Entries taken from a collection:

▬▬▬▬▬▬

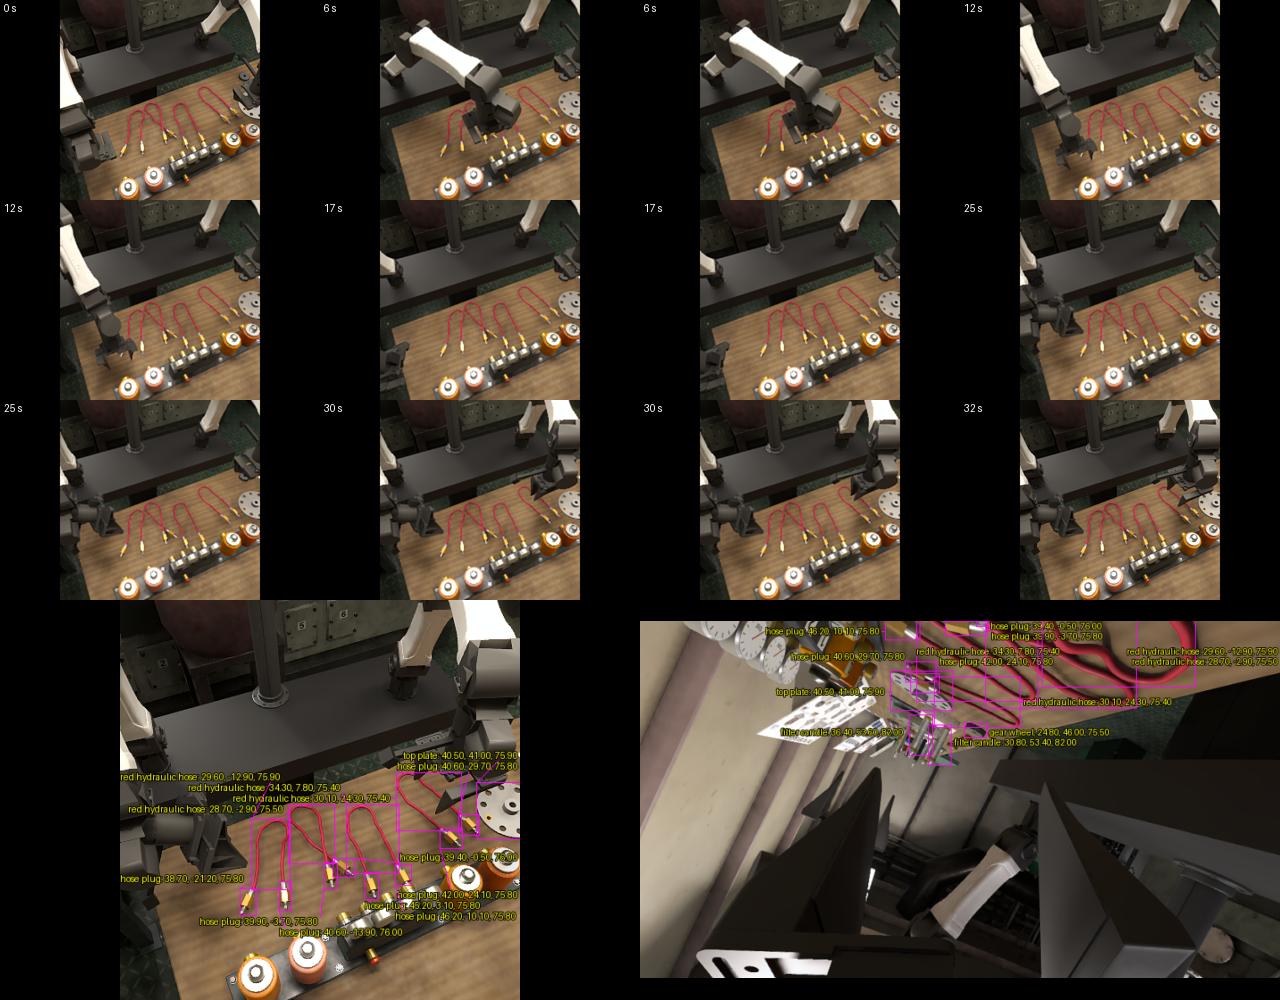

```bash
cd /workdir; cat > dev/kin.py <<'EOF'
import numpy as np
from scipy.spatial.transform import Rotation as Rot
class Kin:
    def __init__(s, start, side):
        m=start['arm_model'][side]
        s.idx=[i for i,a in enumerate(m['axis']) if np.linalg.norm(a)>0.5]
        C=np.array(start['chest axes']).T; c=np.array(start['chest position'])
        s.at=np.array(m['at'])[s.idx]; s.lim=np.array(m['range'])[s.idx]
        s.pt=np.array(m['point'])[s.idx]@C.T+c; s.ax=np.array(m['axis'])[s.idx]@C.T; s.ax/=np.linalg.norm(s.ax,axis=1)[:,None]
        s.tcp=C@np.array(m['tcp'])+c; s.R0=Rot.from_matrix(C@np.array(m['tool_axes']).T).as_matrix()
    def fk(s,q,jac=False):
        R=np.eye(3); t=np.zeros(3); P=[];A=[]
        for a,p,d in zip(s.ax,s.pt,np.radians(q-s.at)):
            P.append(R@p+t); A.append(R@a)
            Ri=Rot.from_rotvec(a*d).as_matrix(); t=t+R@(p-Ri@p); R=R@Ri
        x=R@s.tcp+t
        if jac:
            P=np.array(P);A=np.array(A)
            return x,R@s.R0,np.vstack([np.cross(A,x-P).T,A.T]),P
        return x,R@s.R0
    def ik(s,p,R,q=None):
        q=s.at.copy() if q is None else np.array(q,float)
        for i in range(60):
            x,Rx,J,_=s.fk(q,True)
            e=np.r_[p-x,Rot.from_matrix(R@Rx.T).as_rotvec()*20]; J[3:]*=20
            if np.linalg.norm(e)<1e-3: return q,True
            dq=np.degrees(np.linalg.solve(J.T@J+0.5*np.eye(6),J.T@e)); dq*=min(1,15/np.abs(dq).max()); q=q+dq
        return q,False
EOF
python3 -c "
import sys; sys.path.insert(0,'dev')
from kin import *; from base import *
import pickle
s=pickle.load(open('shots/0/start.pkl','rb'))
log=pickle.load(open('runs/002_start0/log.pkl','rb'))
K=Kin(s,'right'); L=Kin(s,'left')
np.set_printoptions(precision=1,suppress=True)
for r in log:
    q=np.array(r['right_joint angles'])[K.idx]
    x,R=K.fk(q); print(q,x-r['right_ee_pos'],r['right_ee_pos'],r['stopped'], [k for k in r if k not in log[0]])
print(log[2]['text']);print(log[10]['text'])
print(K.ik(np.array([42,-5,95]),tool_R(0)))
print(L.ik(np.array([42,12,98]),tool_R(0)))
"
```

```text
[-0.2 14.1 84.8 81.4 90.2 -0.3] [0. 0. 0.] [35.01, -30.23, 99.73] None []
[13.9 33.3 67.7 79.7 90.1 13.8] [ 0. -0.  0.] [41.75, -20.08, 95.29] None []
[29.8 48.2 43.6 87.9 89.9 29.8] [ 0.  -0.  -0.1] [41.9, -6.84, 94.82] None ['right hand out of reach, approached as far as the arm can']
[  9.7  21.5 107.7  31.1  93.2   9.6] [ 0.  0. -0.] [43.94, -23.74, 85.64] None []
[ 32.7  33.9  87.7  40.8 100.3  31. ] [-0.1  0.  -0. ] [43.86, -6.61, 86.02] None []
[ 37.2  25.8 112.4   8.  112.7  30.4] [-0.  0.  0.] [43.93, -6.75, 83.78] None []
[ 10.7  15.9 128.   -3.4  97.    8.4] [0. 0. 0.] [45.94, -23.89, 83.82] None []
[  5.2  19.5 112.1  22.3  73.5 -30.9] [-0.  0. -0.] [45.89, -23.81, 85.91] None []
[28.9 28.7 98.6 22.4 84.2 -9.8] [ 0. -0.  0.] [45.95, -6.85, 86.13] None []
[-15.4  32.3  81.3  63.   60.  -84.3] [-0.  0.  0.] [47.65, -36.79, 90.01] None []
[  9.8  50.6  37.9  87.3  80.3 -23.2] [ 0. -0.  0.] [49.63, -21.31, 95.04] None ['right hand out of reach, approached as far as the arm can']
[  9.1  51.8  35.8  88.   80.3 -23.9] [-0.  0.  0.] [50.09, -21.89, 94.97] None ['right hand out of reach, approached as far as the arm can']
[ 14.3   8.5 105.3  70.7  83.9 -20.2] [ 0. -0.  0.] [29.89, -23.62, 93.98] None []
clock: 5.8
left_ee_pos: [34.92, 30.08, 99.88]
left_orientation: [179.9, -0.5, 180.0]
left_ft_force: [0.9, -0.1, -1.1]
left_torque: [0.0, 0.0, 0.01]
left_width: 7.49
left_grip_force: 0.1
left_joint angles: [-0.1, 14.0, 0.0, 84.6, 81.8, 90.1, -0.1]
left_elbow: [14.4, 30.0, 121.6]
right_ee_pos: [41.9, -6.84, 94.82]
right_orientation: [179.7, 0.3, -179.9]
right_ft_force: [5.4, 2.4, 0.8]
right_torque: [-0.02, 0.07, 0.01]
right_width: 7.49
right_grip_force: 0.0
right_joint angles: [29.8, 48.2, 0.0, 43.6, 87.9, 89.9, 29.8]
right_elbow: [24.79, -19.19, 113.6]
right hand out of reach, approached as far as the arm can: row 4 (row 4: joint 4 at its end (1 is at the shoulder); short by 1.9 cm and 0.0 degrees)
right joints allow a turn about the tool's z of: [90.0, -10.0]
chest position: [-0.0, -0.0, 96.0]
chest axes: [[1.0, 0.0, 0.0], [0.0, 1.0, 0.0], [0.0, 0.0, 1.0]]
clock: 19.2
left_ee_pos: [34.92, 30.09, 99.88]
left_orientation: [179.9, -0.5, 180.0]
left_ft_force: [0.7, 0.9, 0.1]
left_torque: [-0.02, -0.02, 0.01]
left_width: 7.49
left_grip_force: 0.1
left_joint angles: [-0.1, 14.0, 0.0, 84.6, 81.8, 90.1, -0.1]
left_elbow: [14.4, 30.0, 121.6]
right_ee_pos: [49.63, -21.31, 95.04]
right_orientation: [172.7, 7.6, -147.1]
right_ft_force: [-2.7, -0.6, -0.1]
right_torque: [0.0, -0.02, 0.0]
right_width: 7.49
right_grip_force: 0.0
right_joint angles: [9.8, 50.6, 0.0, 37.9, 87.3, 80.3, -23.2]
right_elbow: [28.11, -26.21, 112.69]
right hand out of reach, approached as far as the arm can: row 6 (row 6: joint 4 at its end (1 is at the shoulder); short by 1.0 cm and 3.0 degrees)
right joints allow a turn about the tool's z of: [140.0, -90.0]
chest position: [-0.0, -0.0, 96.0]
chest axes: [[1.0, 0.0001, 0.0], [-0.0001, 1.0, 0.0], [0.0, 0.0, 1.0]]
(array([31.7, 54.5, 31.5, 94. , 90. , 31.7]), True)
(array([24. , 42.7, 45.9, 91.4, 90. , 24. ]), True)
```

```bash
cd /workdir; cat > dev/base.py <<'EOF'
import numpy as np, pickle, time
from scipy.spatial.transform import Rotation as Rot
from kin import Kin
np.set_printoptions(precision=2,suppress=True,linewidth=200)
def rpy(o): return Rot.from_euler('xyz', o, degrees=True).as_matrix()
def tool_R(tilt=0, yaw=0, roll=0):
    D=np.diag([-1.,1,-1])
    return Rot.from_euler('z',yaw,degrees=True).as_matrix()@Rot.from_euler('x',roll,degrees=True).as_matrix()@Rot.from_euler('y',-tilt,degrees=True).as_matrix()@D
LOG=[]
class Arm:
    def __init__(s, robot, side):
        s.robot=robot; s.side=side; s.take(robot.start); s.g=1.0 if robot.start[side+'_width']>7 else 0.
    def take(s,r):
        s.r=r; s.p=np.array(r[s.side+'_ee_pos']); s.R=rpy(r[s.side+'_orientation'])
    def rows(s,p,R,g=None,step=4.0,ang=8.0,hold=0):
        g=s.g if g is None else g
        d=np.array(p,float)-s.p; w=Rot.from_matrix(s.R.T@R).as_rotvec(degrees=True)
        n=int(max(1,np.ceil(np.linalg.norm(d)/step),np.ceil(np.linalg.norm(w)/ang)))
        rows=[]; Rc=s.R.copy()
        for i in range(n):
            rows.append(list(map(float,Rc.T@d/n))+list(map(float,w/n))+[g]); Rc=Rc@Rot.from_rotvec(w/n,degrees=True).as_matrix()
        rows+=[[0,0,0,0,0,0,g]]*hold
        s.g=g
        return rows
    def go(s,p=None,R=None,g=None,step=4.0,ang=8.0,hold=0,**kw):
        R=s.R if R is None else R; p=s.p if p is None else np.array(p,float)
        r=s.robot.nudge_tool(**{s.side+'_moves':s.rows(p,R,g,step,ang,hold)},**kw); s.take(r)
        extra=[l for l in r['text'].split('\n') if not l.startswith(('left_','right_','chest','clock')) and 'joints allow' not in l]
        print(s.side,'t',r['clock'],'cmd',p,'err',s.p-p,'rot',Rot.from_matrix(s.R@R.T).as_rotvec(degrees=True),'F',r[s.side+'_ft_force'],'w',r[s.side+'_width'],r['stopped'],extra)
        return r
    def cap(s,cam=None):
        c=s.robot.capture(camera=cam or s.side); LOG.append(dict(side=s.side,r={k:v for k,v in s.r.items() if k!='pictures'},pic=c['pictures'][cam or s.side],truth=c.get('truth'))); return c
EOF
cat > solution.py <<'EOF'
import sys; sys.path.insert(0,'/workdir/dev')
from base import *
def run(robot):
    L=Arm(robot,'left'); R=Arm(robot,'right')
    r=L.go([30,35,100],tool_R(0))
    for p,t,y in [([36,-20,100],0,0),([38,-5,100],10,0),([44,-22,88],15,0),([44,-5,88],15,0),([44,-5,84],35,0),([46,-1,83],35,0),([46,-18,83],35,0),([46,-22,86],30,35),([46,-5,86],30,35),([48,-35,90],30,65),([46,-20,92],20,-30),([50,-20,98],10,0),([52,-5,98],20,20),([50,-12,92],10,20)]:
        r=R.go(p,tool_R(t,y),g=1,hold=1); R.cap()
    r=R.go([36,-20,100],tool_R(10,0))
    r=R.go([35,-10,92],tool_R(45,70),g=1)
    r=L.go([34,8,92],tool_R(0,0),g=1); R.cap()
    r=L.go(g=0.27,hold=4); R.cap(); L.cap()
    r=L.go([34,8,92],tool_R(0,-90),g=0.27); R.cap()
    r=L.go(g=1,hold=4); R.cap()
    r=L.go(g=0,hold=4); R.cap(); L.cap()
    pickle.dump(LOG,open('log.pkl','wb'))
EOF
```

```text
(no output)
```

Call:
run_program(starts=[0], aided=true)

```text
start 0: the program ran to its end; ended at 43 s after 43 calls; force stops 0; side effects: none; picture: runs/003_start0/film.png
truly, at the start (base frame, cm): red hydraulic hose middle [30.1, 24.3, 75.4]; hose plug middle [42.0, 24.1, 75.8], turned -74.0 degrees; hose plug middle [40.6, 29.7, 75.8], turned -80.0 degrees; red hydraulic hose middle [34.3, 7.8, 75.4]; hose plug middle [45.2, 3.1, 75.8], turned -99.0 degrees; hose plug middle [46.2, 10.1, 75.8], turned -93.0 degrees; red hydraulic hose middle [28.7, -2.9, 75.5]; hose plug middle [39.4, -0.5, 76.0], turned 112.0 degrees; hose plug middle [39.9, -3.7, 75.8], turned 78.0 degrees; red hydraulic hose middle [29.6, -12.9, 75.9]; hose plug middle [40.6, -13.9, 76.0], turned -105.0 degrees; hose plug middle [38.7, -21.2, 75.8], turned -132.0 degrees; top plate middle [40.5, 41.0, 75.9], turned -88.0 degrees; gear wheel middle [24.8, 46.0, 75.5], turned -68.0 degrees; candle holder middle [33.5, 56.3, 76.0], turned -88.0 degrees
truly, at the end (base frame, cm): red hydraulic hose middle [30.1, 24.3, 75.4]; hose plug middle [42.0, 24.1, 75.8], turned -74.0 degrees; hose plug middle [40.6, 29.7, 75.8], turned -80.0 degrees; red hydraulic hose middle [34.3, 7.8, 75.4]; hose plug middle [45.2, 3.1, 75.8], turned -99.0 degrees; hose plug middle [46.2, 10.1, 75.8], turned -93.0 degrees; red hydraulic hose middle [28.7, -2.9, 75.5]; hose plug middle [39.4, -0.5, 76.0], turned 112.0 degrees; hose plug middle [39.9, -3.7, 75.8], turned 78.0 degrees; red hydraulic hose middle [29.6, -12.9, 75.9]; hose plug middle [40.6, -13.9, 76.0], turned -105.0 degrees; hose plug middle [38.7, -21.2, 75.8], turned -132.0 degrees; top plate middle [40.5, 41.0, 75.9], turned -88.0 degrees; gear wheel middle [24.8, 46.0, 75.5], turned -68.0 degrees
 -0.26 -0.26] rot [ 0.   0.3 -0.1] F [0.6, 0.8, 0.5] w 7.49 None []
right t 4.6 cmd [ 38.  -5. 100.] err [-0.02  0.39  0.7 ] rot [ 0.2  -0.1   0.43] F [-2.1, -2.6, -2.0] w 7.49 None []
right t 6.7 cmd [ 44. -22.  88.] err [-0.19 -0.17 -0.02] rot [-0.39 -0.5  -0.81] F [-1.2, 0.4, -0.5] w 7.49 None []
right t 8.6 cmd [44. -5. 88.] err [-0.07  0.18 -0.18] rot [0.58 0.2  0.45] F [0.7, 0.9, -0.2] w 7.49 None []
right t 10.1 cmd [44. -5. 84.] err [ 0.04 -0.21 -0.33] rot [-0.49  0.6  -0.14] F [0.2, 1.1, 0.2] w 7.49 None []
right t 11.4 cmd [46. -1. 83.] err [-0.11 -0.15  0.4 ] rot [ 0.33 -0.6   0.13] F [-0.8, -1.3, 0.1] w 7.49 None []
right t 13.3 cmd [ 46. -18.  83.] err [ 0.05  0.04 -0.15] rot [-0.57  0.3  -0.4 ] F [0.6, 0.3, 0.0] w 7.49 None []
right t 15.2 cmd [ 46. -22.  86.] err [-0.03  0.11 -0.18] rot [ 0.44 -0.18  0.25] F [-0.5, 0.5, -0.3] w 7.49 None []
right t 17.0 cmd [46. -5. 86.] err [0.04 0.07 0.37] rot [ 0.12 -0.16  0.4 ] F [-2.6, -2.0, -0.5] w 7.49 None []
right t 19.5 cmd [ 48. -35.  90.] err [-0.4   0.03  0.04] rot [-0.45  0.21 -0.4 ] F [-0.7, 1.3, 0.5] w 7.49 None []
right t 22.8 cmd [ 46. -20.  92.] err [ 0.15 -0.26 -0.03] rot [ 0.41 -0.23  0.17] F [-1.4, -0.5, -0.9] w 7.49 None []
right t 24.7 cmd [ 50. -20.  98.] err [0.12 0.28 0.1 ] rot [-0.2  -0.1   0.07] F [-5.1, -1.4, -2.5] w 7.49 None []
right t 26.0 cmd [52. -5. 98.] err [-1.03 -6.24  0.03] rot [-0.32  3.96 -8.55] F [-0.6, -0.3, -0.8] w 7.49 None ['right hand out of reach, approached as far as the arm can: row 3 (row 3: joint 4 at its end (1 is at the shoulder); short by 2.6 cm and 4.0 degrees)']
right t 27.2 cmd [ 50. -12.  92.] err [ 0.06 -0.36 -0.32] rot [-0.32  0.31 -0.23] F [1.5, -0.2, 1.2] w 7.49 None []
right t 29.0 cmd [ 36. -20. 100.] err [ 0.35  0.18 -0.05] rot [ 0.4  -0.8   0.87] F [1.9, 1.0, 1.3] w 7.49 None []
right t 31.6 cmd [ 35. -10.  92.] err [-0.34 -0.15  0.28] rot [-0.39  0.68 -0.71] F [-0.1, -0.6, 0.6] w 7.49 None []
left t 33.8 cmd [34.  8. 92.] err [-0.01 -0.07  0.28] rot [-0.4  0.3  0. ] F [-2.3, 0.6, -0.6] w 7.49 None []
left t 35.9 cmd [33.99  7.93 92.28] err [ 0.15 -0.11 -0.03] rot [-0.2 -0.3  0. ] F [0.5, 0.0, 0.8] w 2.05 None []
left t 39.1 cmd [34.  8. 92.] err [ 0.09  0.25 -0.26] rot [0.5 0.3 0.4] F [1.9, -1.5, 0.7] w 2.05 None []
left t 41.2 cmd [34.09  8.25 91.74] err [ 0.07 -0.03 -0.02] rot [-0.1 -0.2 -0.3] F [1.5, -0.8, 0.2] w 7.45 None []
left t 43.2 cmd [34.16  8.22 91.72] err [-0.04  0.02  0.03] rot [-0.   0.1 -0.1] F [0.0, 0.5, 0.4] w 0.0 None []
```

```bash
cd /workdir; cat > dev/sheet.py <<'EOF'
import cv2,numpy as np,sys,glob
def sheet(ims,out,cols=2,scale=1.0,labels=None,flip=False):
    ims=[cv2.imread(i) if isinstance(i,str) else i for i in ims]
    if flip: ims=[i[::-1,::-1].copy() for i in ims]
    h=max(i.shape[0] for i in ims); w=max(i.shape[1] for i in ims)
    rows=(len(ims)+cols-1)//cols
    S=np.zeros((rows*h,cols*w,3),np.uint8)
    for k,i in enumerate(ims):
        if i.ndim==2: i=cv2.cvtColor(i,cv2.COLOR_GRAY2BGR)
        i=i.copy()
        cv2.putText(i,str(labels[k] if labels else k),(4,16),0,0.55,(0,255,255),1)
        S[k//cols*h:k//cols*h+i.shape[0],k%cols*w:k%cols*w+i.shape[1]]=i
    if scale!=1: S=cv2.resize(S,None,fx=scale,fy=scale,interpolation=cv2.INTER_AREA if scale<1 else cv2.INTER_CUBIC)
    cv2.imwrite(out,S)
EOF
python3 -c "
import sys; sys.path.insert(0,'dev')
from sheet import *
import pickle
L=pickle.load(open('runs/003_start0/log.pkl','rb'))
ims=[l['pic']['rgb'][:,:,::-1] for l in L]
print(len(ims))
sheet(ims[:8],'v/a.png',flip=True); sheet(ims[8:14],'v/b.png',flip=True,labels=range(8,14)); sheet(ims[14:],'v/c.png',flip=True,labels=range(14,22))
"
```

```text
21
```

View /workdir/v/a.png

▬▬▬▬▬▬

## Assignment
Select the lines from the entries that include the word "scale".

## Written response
def sheet(ims,out,cols=2,scale=1.0,labels=None,flip=False):
    if scale!=1: S=cv2.resize(S,None,fx=scale,fy=scale,interpolation=cv2.INTER_AREA if scale<1 else cv2.INTER_CUBIC)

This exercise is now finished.